Post by jodibelle352 »

Only 2 others (that I know of) know what I am about to share now with all of you. By posting it makes everything I've been dealing with very REAL. Facing the fact that at some time in the near future I will be loosing the 'love of my life' and 'soul mate' of 37 years is the one thing I have been putting off for several months now.

The family I have here are my life line. I know in my heart that many of you have not understood why I've not been on much and if I may have forgotten you. My extended family I want you to know that those thoughts are so very far from the truth. Once I found the family here each and everyone of you have become a very important part of me. It doesn't seem possible that in June I will be celebrating the anniversary of being a part of this family for 2 years. With your love, comfort & support I've truly grown with acceptance of my disease as well as become capable to make great strides in my emotional and mental wellbeing.

Now I'm asking for your prayers. My husband; David is very ill. A month ago we made the decission to allow Heartland Hospice to come in as we truly needed help with his medical issues. For 15 years I've done the very best I could possibly do and have prided myself in keeping him out of the hospital and at home. It has become very clear that each seasons change have become very difficult for him to adapt. He is on oxygen 24/7 and my 95lbs. weight issue makes it almost impossible for me to do what I've done for years.

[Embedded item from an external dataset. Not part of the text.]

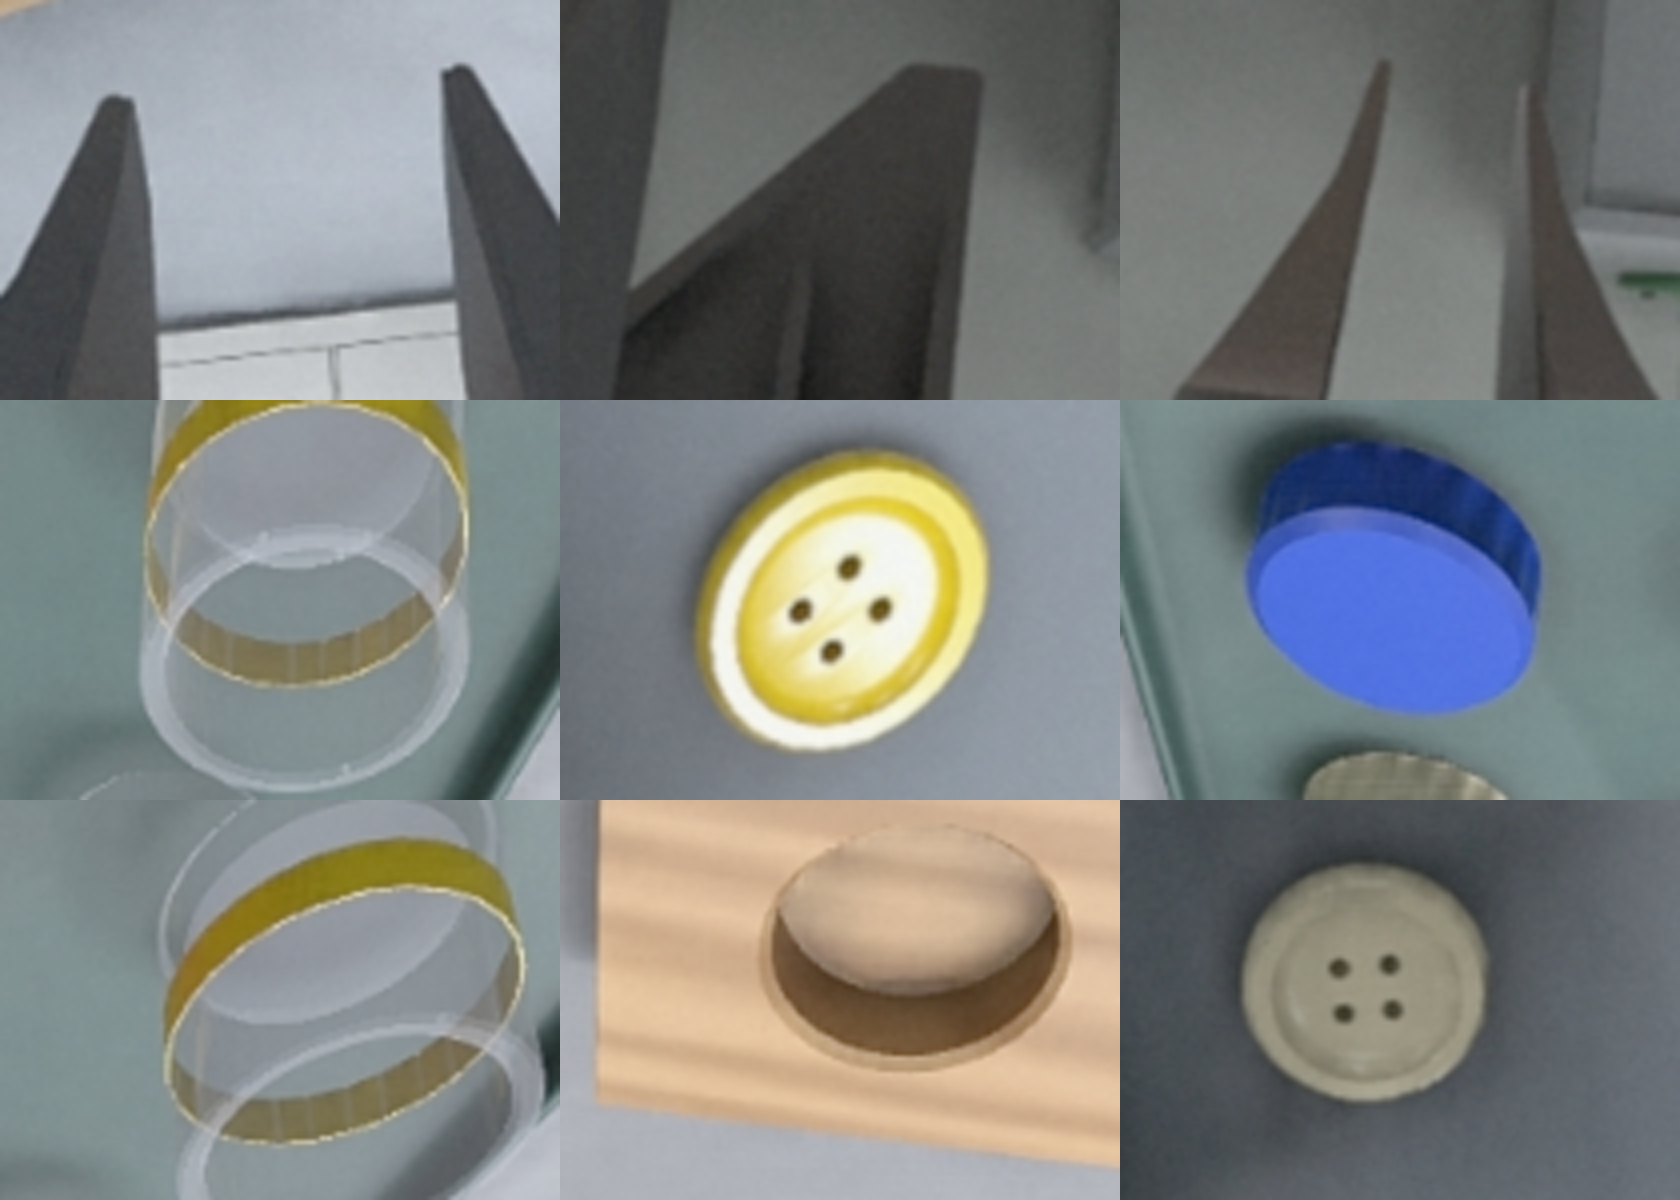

Posting this is so very difficult for me because it's an admission to myself and to others that it's just a matter of time. I want each and everyone of you that because of you I'm stronger emotionally then I was 2 years ago and I owe it all to the love and support I've received from you. Please be patient with me when my absense seems too long, it's not intentional but sometimes I'm just unable to be on the boards when my total focus needs to be on David.

It is 5:00a.m. here in Michigan and tired doesn't even discribe what I am right now but David is having another of several downward spirals. I've contacted Heartland and am waiting for the arrival of a nurse to check David once again. Sometimes in life we all have to do what has to be done and I do my best to rest/sleep when I can and give him the care he desperately needs during my awake hours.

I love all of you and now that I have informed you I want you to know that it has helped me knowing that now I'm able to share with my extended family here when things get tough.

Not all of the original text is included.